Determinant Formula for the Topological N=2 Superconformal Algebra

TL;DR

This paper derives the Kac determinant for the Topological N=2 superconformal algebra, analyzes singular vectors and submodules, and extends findings to the Ramond N=2 algebra, clarifying previous misconceptions.

Contribution

It provides the first detailed determinant formula and classification of submodules for the Topological N=2 superconformal algebra, including new insights into chiral and Ramond modules.

Findings

Derived the Kac determinant for the algebra

Identified four types of submodules in Verma modules

Extended results to Ramond N=2 algebra

Abstract

The Kac determinant for the Topological N=2 superconformal algebra is presented as well as a detailed analysis of the singular vectors detected by the roots of the determinants.

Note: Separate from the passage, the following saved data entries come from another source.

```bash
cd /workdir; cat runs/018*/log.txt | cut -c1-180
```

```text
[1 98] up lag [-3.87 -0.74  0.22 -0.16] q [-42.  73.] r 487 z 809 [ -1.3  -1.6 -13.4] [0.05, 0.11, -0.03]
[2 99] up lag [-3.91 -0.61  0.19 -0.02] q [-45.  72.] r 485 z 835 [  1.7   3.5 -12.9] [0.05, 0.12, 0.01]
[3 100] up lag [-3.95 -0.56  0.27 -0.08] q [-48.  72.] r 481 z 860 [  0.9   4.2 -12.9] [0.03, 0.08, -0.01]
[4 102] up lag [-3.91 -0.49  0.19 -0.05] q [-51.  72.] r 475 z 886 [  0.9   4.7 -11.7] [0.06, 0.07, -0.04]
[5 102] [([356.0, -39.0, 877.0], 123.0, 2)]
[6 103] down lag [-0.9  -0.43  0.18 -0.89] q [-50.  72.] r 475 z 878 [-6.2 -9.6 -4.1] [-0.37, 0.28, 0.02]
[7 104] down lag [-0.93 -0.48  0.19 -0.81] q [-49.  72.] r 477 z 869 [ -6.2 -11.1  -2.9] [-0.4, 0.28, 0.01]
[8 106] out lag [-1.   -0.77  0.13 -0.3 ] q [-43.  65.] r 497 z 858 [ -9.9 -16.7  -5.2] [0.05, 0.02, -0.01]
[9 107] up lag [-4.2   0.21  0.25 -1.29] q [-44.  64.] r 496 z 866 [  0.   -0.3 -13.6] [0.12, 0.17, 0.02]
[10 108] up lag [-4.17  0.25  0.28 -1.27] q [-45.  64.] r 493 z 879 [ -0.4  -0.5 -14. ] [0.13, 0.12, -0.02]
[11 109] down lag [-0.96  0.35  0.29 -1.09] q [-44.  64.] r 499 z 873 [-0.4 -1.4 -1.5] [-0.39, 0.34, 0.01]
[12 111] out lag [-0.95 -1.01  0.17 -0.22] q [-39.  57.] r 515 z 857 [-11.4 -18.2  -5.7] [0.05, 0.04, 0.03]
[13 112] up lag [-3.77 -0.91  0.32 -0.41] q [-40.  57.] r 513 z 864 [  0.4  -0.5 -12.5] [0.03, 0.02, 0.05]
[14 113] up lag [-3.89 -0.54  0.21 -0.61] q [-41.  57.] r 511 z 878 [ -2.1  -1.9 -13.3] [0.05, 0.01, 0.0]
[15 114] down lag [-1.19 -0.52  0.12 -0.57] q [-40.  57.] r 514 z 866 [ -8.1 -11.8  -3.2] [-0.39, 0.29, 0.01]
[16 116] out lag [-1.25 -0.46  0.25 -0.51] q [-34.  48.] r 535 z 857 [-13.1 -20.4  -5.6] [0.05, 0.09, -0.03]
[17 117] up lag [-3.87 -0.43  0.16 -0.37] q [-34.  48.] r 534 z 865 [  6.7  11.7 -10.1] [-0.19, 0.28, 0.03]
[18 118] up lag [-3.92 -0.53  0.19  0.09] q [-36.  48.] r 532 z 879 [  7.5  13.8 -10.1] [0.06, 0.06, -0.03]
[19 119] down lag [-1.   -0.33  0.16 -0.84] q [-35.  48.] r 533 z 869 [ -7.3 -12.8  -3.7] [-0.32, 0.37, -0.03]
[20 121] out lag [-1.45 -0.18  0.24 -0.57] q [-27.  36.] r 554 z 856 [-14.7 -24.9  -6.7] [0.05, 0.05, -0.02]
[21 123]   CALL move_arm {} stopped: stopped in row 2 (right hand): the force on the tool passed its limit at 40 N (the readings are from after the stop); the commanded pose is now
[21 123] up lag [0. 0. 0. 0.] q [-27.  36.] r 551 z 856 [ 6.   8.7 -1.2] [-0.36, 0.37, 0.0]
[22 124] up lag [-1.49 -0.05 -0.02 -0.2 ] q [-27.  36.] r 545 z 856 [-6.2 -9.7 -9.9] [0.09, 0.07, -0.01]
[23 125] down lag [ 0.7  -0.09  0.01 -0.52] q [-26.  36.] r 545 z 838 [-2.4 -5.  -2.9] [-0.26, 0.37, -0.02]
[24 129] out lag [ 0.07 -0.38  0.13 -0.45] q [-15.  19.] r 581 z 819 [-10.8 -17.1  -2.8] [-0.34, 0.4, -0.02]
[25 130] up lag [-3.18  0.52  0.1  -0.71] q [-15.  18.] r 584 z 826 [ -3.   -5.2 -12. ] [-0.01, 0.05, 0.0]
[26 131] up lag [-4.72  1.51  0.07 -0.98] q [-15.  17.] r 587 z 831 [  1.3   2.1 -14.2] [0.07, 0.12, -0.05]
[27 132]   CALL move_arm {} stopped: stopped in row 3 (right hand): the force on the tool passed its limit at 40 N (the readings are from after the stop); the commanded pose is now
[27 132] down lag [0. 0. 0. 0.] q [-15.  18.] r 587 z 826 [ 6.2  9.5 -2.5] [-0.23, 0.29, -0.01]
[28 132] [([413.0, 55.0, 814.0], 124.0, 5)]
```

In addition we identify the standard Verma modules containing `no-label' singular vectors (which are not detected directly by the roots of the determinants). We show that in standard Verma modules there are (at least) four different types of submodules, regarding size and shape. We also review the chiral determinant formula, for chiral Verma modules, adding new insights. Finally we transfer the results obtained to the Verma modules and singular vectors of the Ramond N=2 algebra, which have been very poorly studied so far. This work clarifies several misconceptions and confusing claims appeared in the literature about the singular vectors, Verma modules and submodules of the Topological N=2 superconformal algebra.